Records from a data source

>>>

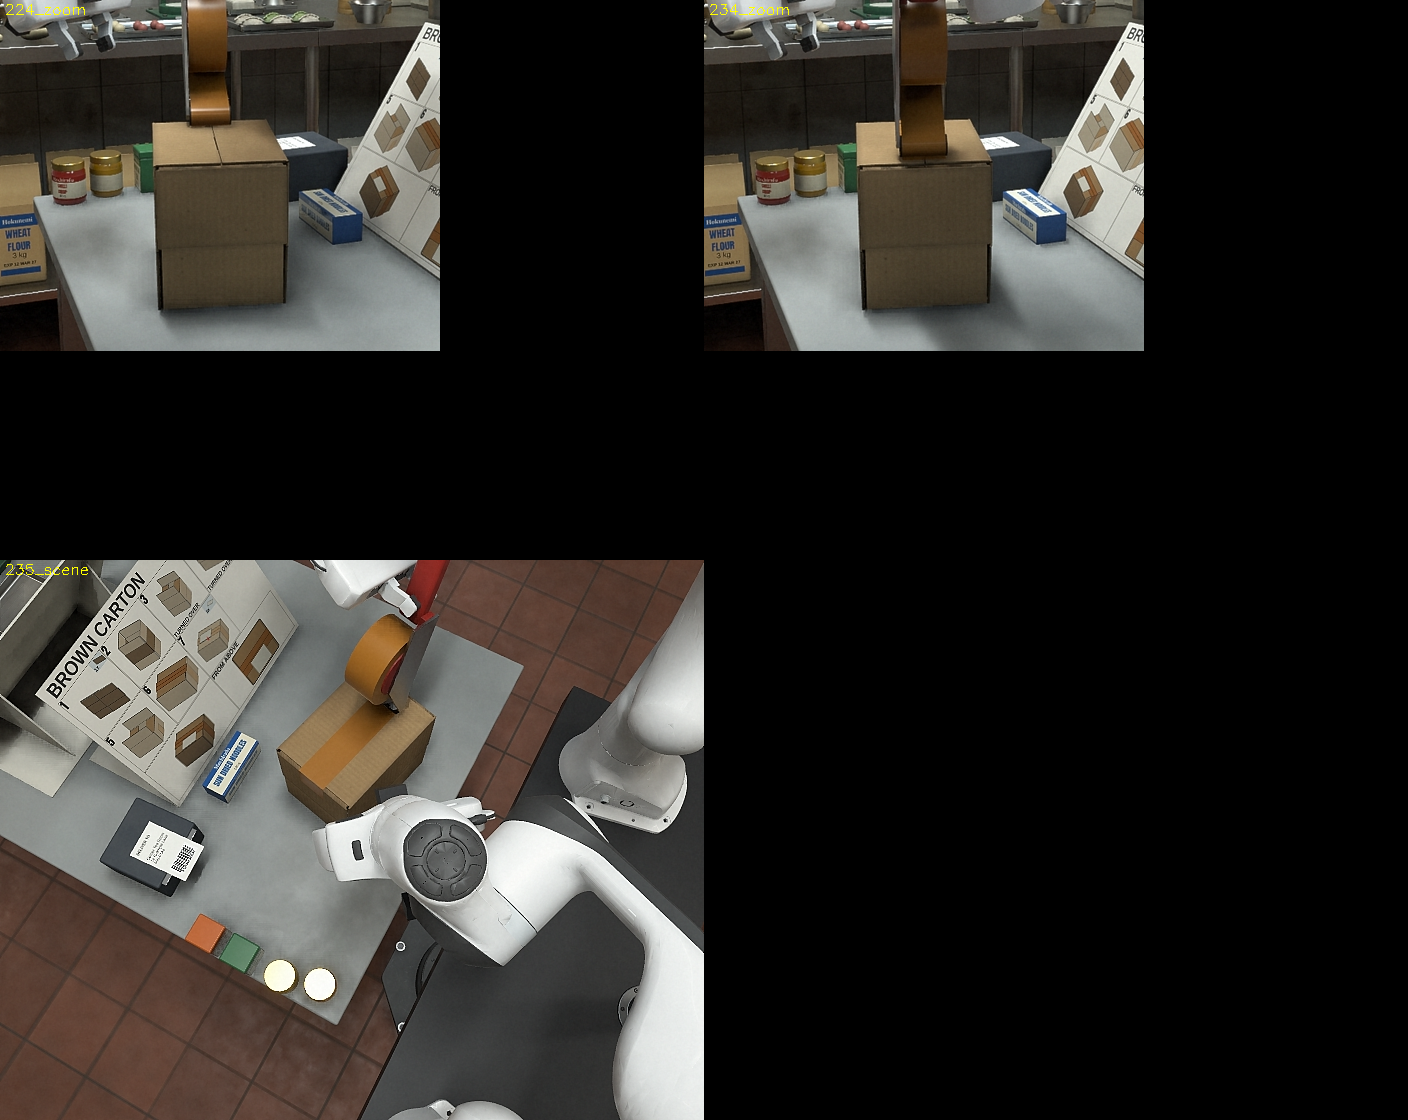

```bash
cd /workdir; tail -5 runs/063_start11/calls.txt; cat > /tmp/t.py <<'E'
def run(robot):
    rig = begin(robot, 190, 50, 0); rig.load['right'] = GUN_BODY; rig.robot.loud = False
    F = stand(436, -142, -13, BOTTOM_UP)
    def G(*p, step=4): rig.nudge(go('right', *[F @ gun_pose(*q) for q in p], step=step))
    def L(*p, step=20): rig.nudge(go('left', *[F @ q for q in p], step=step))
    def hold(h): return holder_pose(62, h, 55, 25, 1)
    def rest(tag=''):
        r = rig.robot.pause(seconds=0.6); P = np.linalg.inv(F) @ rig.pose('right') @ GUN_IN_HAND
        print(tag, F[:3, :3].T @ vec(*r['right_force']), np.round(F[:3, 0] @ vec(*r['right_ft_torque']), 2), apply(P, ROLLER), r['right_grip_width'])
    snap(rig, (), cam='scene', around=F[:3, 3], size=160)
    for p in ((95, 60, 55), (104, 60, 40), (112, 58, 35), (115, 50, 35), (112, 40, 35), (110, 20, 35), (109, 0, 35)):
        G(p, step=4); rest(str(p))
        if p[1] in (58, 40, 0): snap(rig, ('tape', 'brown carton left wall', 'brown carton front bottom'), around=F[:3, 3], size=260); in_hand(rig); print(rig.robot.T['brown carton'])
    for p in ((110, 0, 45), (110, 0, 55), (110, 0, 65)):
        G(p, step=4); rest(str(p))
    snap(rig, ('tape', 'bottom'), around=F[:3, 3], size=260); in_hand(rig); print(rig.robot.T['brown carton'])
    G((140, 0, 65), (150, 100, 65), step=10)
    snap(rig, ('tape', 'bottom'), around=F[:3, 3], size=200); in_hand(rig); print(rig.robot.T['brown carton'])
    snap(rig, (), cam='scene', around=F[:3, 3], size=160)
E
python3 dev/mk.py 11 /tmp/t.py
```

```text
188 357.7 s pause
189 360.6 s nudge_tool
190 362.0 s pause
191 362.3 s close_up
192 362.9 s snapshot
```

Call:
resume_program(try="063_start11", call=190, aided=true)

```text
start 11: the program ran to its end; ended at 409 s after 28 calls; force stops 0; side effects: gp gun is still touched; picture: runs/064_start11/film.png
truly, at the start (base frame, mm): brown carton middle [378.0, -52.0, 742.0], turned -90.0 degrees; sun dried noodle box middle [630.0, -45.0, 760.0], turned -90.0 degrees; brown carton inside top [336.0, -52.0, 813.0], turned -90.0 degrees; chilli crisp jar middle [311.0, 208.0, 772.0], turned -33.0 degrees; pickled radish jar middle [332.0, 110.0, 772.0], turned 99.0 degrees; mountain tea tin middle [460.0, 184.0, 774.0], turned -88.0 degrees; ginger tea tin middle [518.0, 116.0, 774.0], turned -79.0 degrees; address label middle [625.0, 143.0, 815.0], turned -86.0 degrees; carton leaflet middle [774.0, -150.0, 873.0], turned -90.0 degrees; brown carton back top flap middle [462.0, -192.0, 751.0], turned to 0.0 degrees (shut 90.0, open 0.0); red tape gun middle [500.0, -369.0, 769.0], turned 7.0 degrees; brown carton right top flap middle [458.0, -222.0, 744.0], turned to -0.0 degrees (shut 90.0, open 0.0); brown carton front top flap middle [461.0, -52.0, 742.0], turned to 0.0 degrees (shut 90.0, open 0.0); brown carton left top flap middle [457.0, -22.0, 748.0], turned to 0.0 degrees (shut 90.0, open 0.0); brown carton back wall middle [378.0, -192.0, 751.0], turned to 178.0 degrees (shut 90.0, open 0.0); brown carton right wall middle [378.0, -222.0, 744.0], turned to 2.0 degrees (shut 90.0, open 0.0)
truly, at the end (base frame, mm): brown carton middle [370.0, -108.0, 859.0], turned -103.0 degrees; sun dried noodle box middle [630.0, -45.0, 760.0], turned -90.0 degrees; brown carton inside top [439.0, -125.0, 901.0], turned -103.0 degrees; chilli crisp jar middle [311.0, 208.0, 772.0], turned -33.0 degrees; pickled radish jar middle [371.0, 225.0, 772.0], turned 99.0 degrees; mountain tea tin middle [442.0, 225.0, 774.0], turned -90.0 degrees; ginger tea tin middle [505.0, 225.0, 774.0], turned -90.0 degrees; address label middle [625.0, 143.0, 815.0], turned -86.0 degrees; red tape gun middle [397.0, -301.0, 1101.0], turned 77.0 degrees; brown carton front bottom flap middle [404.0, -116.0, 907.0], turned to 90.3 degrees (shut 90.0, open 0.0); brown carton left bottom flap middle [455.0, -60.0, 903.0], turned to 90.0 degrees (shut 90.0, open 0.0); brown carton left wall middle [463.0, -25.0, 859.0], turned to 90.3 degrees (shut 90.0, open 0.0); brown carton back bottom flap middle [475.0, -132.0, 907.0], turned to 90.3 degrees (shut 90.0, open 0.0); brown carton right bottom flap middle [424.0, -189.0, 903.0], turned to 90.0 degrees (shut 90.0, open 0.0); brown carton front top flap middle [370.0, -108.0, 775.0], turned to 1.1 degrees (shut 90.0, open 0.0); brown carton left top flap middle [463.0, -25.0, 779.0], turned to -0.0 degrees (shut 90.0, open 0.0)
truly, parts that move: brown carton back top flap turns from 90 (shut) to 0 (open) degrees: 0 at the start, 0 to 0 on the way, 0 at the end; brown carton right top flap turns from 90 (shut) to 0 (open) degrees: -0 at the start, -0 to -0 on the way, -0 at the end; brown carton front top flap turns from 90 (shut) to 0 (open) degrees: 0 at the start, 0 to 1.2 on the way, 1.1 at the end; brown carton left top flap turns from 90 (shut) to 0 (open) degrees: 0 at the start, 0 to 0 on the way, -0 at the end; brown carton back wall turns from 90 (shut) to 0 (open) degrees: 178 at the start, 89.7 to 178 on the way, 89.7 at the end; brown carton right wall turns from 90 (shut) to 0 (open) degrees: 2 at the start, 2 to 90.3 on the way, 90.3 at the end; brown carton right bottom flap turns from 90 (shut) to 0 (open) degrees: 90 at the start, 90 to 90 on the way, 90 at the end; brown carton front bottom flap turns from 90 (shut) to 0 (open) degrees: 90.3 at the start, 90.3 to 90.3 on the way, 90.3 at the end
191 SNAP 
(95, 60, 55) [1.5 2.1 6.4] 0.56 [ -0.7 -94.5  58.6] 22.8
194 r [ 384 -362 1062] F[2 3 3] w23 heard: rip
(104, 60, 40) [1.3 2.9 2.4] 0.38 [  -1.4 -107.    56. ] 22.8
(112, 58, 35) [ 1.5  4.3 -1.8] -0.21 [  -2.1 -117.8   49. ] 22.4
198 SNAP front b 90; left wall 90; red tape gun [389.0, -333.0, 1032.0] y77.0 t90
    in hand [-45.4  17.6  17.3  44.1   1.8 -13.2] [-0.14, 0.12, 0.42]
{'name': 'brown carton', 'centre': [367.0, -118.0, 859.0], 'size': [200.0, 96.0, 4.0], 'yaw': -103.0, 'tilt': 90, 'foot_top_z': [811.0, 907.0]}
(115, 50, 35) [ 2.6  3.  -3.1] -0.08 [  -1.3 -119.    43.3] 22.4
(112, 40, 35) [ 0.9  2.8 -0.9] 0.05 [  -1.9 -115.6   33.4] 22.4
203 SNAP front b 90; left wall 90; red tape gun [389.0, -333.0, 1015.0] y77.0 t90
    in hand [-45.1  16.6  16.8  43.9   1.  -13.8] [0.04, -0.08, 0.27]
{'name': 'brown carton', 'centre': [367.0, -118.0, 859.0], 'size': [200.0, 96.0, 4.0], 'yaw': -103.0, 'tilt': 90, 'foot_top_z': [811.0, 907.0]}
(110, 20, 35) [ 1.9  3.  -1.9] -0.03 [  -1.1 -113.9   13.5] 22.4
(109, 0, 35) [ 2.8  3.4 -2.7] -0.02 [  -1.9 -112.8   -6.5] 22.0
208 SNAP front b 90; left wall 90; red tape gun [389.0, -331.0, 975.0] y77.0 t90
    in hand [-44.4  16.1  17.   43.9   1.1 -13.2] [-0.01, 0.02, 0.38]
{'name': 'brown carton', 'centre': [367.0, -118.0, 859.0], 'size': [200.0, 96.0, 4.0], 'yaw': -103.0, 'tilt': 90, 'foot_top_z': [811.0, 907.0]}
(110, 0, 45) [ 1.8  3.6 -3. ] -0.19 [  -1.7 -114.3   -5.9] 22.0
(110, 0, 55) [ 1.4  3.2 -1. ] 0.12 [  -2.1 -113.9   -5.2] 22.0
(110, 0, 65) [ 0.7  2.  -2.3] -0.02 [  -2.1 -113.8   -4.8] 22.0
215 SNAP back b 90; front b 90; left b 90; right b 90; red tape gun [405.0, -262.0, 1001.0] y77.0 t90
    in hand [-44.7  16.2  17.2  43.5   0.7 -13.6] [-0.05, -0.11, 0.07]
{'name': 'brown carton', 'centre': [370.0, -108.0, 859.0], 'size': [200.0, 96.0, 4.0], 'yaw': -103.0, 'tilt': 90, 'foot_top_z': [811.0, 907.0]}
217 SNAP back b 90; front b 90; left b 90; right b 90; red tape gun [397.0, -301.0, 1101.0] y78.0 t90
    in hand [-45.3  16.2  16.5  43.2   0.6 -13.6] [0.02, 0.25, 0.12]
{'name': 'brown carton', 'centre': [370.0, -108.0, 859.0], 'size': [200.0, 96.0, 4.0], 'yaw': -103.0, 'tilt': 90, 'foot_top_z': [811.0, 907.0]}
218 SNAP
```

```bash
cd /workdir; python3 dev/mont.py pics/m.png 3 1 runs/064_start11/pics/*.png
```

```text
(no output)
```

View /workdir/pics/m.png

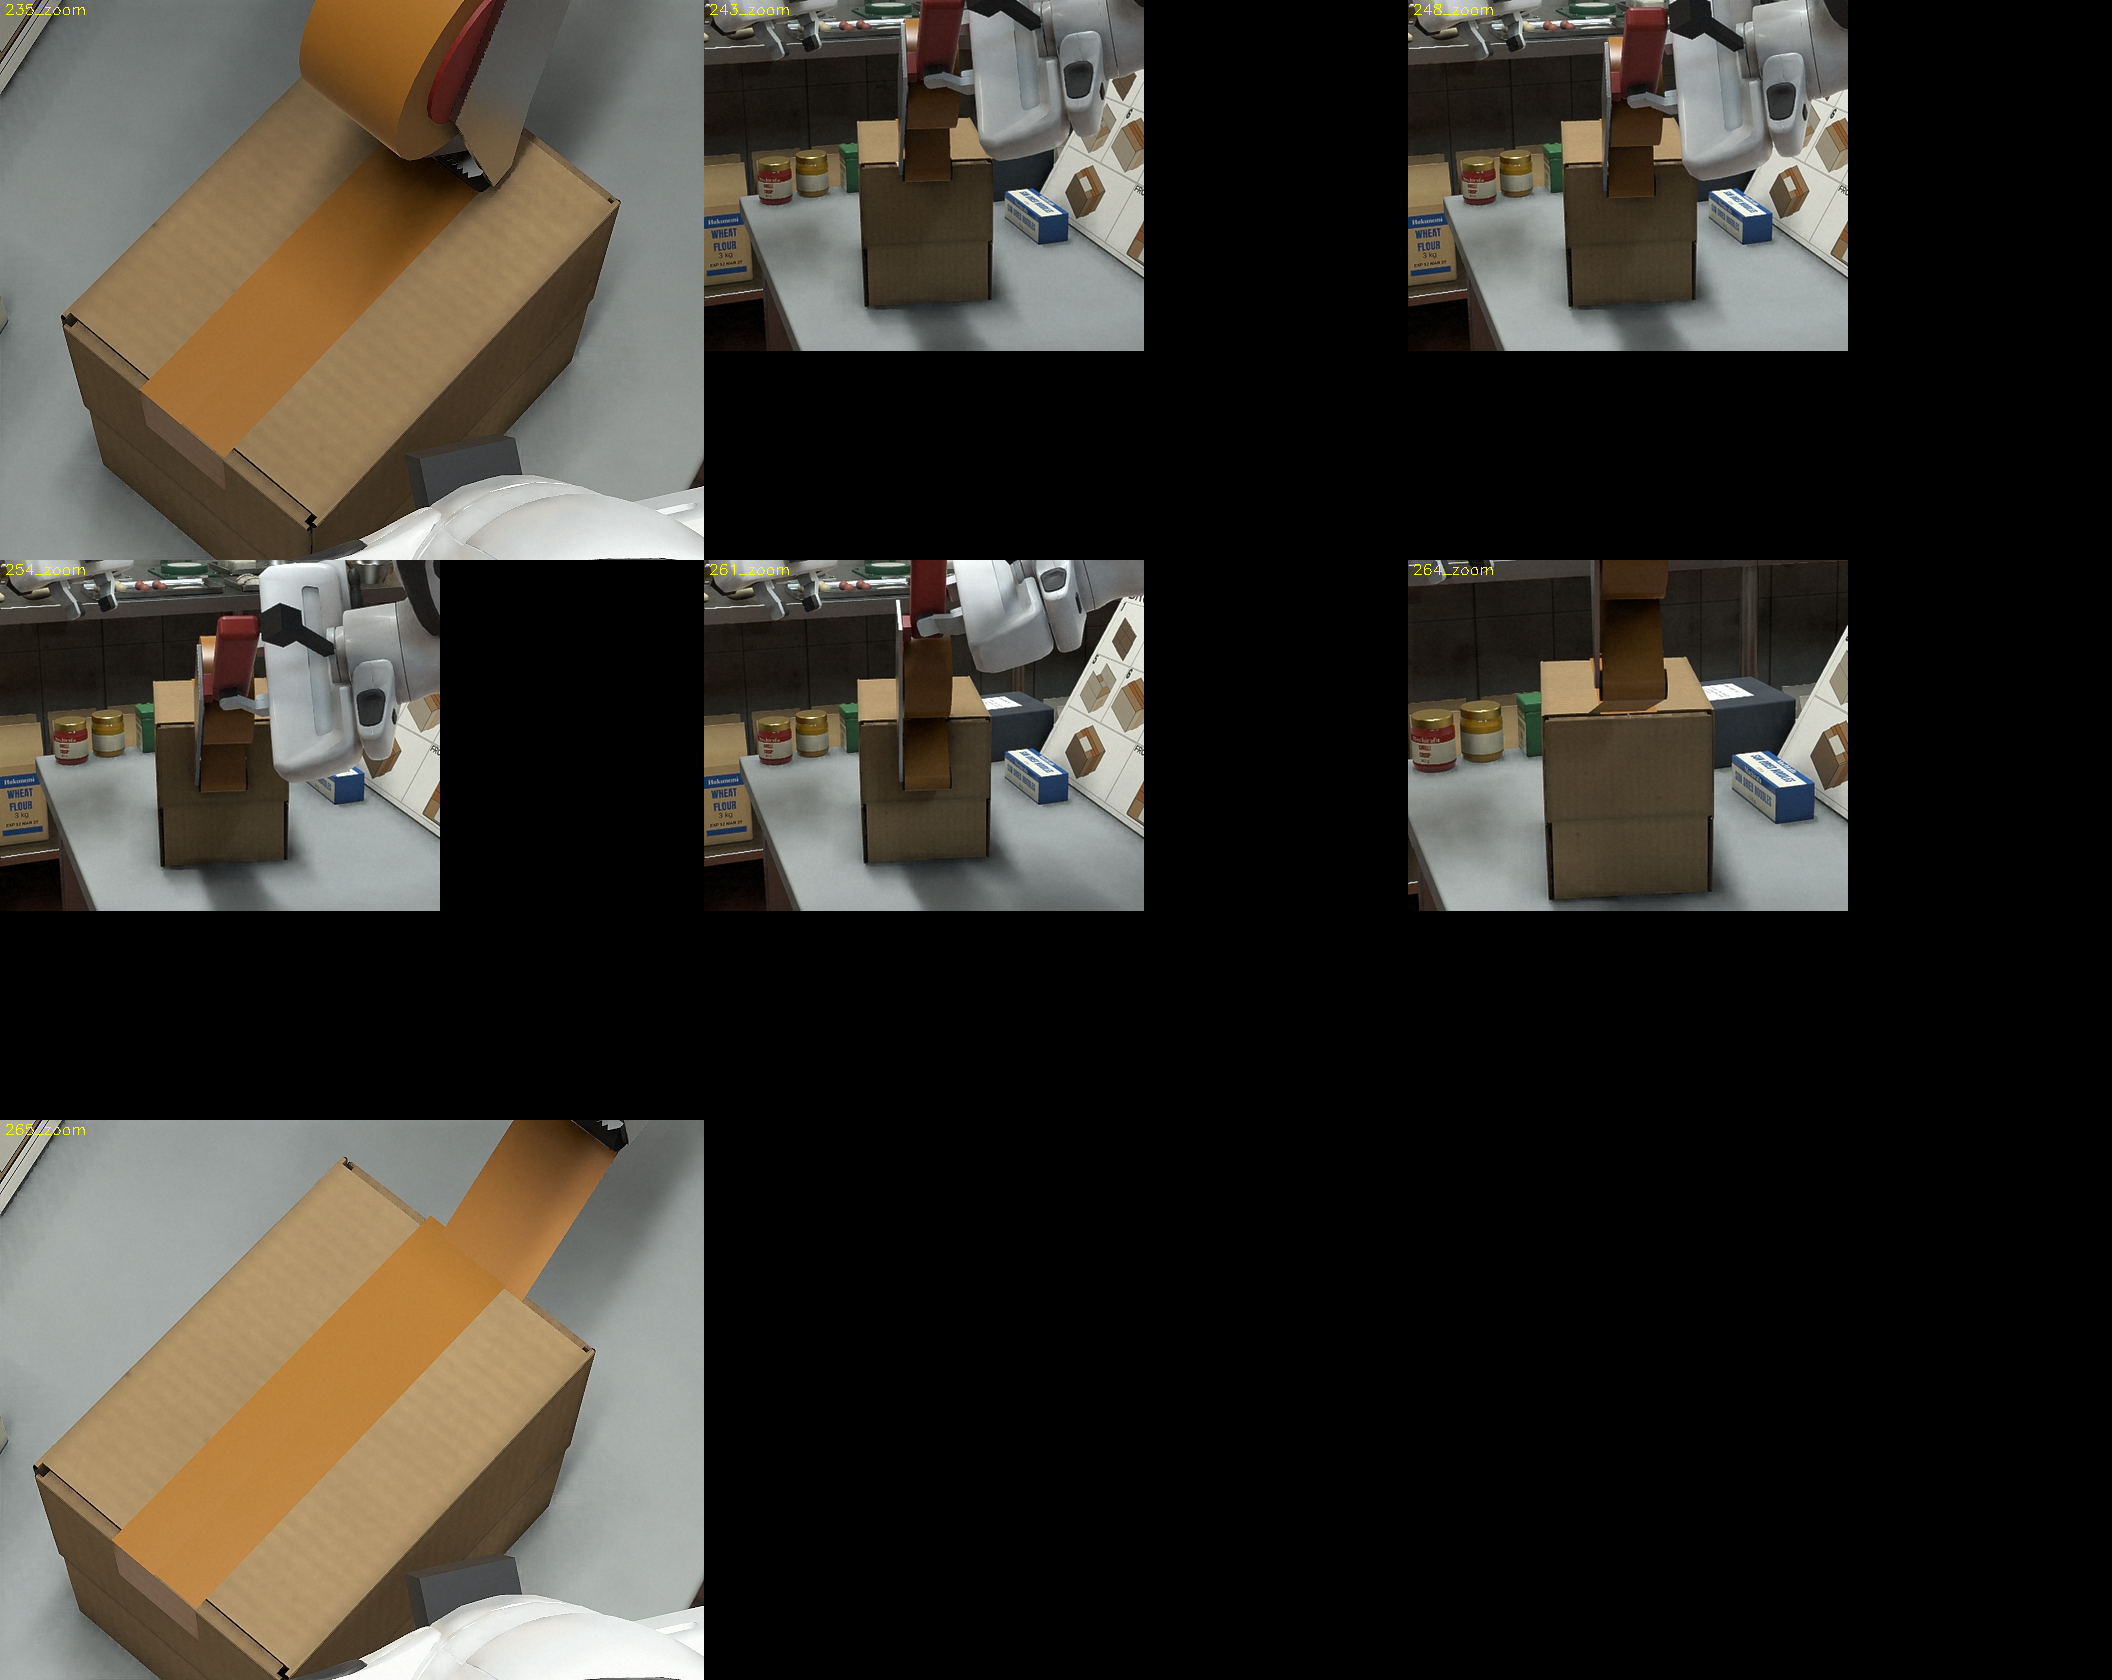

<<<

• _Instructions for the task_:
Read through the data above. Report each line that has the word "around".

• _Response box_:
    snap(rig, (), cam='scene', around=F[:3, 3], size=160)
        if p[1] in (58, 40, 0): snap(rig, ('tape', 'brown carton left wall', 'brown carton front bottom'), around=F[:3, 3], size=260); in_hand(rig); print(rig.robot.T['brown carton'])
    snap(rig, ('tape', 'bottom'), around=F[:3, 3], size=260); in_hand(rig); print(rig.robot.T['brown carton'])
    snap(rig, ('tape', 'bottom'), around=F[:3, 3], size=200); in_hand(rig); print(rig.robot.T['brown carton'])
    snap(rig, (), cam='scene', around=F[:3, 3], size=160)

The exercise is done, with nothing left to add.